The floating village is located on the Tonle Sap. The Tonle Sap is the largest fresh water lake in south east Asia with a few unique characteristics to it. The first being that it changes the direction it flows twice a year with the rainy and dry seasons. During the dry season, the lake is more like the typical lakes we have back home and runs into the Mekong River. But, during the rainy season, there is so much water that it backs up, floods, and forms one very large lake. The difference in water level from dry to rainy can be as drastic as 3 ft during the dry and 30 ft during the rainy, with an increase of over 4 times the surface area of water.

Because of this huge change in water volume and surface area for the lake, the village that we decided to stay in, Kampong Luang, actually moves locations throughout the year. As it gets drier, it moves farther out into the lake and as the lake rises it moves back closer to land.

When we were there, it was the very start of the rainy season so the lake was pretty low and the village was farther out then it is during the full rainy season. But, that being said we got there no problem.

When we arrived, we took a boat out to a floating house and were welcomed by a young mother and her adorable baby. Her and her husband (the boat driver) have been doing homestays for only a couple of months now. It was a two bedroom house, with a small hallway and back area for cooking. There was another area they had for the TV (yes, TV on a floating house), and a folding table set for eating and lounging. Since there was four of us and only one extra bedroom we were a little unsure of where we would all sleep. Turns out that the TV and eating area also can be a location where people can sleep.

Heading to the homestay.

Heading to the homestay.

Our new home for the night.

Our new home for the night.

Dave lounging in one of the many hammocks.
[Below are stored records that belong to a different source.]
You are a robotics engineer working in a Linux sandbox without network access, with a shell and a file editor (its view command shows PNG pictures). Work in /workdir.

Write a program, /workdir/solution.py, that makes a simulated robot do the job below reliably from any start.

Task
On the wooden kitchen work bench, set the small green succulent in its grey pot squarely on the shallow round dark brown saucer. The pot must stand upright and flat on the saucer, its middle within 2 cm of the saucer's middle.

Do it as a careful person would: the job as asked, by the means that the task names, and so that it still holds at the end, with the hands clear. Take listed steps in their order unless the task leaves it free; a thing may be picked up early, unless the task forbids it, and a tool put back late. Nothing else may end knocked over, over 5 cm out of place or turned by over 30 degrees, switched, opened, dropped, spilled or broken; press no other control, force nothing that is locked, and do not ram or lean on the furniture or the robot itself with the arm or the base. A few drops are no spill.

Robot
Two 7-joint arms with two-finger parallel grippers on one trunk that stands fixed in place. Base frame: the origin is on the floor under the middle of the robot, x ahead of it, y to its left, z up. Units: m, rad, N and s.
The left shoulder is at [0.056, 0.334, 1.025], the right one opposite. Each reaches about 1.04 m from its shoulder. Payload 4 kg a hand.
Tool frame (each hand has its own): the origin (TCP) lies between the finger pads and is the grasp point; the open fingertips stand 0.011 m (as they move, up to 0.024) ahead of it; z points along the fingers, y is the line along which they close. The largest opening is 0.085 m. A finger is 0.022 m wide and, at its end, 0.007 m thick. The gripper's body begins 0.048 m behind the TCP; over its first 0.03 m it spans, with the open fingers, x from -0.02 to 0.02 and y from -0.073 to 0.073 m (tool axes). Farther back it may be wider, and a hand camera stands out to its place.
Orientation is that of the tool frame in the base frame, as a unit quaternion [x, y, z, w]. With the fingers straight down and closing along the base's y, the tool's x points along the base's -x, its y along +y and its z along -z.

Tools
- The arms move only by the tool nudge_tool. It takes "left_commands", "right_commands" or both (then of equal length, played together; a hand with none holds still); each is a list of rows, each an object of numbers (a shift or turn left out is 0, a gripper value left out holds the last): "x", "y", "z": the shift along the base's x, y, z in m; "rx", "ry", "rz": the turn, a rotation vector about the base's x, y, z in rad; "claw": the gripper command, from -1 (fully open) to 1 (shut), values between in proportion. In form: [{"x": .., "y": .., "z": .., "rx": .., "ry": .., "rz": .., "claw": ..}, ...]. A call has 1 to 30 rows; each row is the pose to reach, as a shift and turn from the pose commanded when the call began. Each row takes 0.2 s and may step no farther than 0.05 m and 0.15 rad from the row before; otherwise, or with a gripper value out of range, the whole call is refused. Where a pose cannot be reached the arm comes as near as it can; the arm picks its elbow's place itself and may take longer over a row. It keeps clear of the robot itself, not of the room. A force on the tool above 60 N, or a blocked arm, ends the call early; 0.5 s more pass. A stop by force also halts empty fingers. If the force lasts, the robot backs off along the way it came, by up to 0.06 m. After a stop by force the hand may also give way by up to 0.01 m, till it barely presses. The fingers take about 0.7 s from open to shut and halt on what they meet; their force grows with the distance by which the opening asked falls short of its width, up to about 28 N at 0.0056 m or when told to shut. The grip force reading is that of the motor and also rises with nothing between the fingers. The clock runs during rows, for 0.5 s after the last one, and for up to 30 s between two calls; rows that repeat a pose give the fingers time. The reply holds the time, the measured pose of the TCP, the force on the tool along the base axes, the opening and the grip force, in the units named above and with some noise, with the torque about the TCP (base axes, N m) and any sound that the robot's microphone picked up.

Dave lounging in one of the many hammocks.

Jen in the TV and eating room.

Jen in the TV and eating room.

Out host and her daughter.

Out host and her daughter.

The hall that leads to the bedrooms, kitchen, and bathroom.

The hall that leads to the bedrooms, kitchen, and bathroom.

Bedroom Jen and Paul stayed in.

Bedroom Jen and Paul stayed in.

Part of the kicthen

Part of the kicthen

Bedroom where our hosts stayed.

Bedroom where our hosts stayed.

The rest of the kitchen.

The rest of the kitchen.

Our neighbors had a monkey chained to their floating house. Not sure why...

Our neighbors had a monkey chained to their floating house. Not sure why…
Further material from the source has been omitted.